その様子を砂浜にたどり着いたハナちゃんだけが見送っていた。事件の真相を知っているのは、ハナちゃんだけだった。
「入れ替わり殺人劇」
- 完 -
『終わりに』
エンドロールが流れ終わり、幕が下りると大きな拍手が劇場に鳴り響いた。「入れ替わり殺人劇」の試写会が終わったのだ。

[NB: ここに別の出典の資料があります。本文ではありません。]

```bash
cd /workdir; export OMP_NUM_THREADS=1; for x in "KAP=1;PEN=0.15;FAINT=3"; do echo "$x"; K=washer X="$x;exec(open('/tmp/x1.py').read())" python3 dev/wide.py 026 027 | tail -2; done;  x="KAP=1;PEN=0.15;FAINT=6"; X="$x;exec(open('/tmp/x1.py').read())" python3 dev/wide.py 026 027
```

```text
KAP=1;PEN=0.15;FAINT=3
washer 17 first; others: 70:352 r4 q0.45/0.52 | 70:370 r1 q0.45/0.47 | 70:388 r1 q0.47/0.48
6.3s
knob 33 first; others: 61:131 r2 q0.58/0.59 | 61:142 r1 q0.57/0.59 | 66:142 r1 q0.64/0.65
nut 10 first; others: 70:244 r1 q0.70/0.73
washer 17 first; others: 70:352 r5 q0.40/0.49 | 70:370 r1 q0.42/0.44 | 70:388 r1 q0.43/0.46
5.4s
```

「仲代ユカ役を演じさせていただきました。ミステリー物に出演させていただくのは初めてだったのですが、みなさんに支えられて楽しく撮影できました」
「わんっ!」
ハナちゃん役の華子が忘れないでねと言わんばかりに声を上げる。
「うん、ハナちゃんもありがとうね」
映画の中でも、映画を離れても仲良しのようで、雑誌記者や評論家達の顔もほころぶ。
「監督、試写会を終えて、みなさんの反応を見てどうですか?」
「手応えはありましたか?」
「先に一人で宮来新島に行って、数日間島を見て回ったかいはありましたか?」
矢継ぎ早に「入れ替わり殺人劇」を撮った映画監督に質問が投げかけられる。だが、彼の口から出てくるのは、
「えぇ」「まぁ」「そうですね」
と言ったつれない返事ばかり。
「撮る前は饒舌な人だったのにね」
「出来映えが気に入らなかったのだろうか」
「体調が悪いのかな」
監督の対応に疑問を持ちつつも、実績があるために目立った批判は聞こえない。
そんな様子を見て仲代ユカを演じた彼女はつぶやいた。